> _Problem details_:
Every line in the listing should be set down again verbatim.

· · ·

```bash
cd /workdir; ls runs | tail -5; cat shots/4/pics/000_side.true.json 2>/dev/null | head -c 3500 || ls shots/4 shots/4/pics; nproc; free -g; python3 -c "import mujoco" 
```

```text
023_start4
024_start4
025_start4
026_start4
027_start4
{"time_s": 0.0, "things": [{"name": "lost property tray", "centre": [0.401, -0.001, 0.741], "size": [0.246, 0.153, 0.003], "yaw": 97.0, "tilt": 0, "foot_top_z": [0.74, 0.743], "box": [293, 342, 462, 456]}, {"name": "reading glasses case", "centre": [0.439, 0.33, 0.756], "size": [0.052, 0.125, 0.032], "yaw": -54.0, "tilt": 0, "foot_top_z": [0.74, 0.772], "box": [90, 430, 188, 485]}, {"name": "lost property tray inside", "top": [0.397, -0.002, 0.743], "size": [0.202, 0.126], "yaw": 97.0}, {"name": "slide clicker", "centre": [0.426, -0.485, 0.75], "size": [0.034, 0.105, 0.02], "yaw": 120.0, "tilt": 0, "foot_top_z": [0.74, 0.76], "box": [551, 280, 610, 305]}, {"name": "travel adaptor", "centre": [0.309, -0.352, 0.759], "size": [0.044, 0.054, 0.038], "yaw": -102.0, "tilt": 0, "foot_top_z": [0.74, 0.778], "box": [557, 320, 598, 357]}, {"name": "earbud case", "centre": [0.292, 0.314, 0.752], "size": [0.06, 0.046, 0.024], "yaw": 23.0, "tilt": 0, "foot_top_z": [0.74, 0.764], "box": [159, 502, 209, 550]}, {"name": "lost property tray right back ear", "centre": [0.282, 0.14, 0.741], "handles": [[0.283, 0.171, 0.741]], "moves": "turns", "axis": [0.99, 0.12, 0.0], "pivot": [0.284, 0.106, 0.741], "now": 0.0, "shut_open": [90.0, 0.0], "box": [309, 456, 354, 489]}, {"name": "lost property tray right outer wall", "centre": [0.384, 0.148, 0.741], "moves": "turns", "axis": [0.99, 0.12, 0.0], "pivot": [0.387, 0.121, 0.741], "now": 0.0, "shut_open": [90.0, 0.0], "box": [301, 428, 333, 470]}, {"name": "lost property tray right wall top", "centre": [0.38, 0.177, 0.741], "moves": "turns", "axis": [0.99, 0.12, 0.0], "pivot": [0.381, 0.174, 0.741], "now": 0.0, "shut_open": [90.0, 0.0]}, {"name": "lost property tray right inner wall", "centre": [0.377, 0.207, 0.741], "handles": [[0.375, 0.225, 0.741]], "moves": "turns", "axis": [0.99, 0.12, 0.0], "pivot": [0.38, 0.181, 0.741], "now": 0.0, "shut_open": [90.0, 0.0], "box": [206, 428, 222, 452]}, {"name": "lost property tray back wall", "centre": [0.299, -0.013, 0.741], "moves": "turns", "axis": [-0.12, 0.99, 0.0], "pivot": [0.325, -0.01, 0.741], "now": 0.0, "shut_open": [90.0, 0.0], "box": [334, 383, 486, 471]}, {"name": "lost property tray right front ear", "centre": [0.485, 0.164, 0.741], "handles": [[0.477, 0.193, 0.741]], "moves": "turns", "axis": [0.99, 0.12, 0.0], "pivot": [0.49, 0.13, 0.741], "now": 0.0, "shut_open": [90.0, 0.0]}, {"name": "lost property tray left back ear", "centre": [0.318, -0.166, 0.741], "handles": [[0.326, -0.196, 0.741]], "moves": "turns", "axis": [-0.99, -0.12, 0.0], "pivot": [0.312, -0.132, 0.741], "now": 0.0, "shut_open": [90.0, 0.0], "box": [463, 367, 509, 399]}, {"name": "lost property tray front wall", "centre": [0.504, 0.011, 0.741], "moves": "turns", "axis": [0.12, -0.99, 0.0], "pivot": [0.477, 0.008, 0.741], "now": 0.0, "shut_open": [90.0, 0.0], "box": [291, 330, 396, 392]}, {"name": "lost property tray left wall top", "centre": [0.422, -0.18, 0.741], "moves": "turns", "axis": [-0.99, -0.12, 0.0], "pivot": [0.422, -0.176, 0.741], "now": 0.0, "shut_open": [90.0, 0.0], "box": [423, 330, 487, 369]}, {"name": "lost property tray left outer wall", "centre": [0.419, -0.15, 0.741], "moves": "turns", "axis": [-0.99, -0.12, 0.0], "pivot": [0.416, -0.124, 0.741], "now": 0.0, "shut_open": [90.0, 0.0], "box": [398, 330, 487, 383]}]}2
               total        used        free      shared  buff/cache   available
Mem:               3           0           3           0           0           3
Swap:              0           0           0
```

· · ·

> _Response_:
```bash
cd /workdir; ls runs | tail -5; cat shots/4/pics/000_side.true.json 2>/dev/null | head -c 3500 || ls shots/4 shots/4/pics; nproc; free -g; python3 -c "import mujoco" 
```

```text
023_start4
024_start4
025_start4
026_start4
027_start4
{"time_s": 0.0, "things": [{"name": "lost property tray", "centre": [0.401, -0.001, 0.741], "size": [0.246, 0.153, 0.003], "yaw": 97.0, "tilt": 0, "foot_top_z": [0.74, 0.743], "box": [293, 342, 462, 456]}, {"name": "reading glasses case", "centre": [0.439, 0.33, 0.756], "size": [0.052, 0.125, 0.032], "yaw": -54.0, "tilt": 0, "foot_top_z": [0.74, 0.772], "box": [90, 430, 188, 485]}, {"name": "lost property tray inside", "top": [0.397, -0.002, 0.743], "size": [0.202, 0.126], "yaw": 97.0}, {"name": "slide clicker", "centre": [0.426, -0.485, 0.75], "size": [0.034, 0.105, 0.02], "yaw": 120.0, "tilt": 0, "foot_top_z": [0.74, 0.76], "box": [551, 280, 610, 305]}, {"name": "travel adaptor", "centre": [0.309, -0.352, 0.759], "size": [0.044, 0.054, 0.038], "yaw": -102.0, "tilt": 0, "foot_top_z": [0.74, 0.778], "box": [557, 320, 598, 357]}, {"name": "earbud case", "centre": [0.292, 0.314, 0.752], "size": [0.06, 0.046, 0.024], "yaw": 23.0, "tilt": 0, "foot_top_z": [0.74, 0.764], "box": [159, 502, 209, 550]}, {"name": "lost property tray right back ear", "centre": [0.282, 0.14, 0.741], "handles": [[0.283, 0.171, 0.741]], "moves": "turns", "axis": [0.99, 0.12, 0.0], "pivot": [0.284, 0.106, 0.741], "now": 0.0, "shut_open": [90.0, 0.0], "box": [309, 456, 354, 489]}, {"name": "lost property tray right outer wall", "centre": [0.384, 0.148, 0.741], "moves": "turns", "axis": [0.99, 0.12, 0.0], "pivot": [0.387, 0.121, 0.741], "now": 0.0, "shut_open": [90.0, 0.0], "box": [301, 428, 333, 470]}, {"name": "lost property tray right wall top", "centre": [0.38, 0.177, 0.741], "moves": "turns", "axis": [0.99, 0.12, 0.0], "pivot": [0.381, 0.174, 0.741], "now": 0.0, "shut_open": [90.0, 0.0]}, {"name": "lost property tray right inner wall", "centre": [0.377, 0.207, 0.741], "handles": [[0.375, 0.225, 0.741]], "moves": "turns", "axis": [0.99, 0.12, 0.0], "pivot": [0.38, 0.181, 0.741], "now": 0.0, "shut_open": [90.0, 0.0], "box": [206, 428, 222, 452]}, {"name": "lost property tray back wall", "centre": [0.299, -0.013, 0.741], "moves": "turns", "axis": [-0.12, 0.99, 0.0], "pivot": [0.325, -0.01, 0.741], "now": 0.0, "shut_open": [90.0, 0.0], "box": [334, 383, 486, 471]}, {"name": "lost property tray right front ear", "centre": [0.485, 0.164, 0.741], "handles": [[0.477, 0.193, 0.741]], "moves": "turns", "axis": [0.99, 0.12, 0.0], "pivot": [0.49, 0.13, 0.741], "now": 0.0, "shut_open": [90.0, 0.0]}, {"name": "lost property tray left back ear", "centre": [0.318, -0.166, 0.741], "handles": [[0.326, -0.196, 0.741]], "moves": "turns", "axis": [-0.99, -0.12, 0.0], "pivot": [0.312, -0.132, 0.741], "now": 0.0, "shut_open": [90.0, 0.0], "box": [463, 367, 509, 399]}, {"name": "lost property tray front wall", "centre": [0.504, 0.011, 0.741], "moves": "turns", "axis": [0.12, -0.99, 0.0], "pivot": [0.477, 0.008, 0.741], "now": 0.0, "shut_open": [90.0, 0.0], "box": [291, 330, 396, 392]}, {"name": "lost property tray left wall top", "centre": [0.422, -0.18, 0.741], "moves": "turns", "axis": [-0.99, -0.12, 0.0], "pivot": [0.422, -0.176, 0.741], "now": 0.0, "shut_open": [90.0, 0.0], "box": [423, 330, 487, 369]}, {"name": "lost property tray left outer wall", "centre": [0.419, -0.15, 0.741], "moves": "turns", "axis": [-0.99, -0.12, 0.0], "pivot": [0.416, -0.124, 0.741], "now": 0.0, "shut_open": [90.0, 0.0], "box": [398, 330, 487, 383]}]}2
               total        used        free      shared  buff/cache   available
Mem:               3           0           3           0           0           3
Swap:              0           0           0
```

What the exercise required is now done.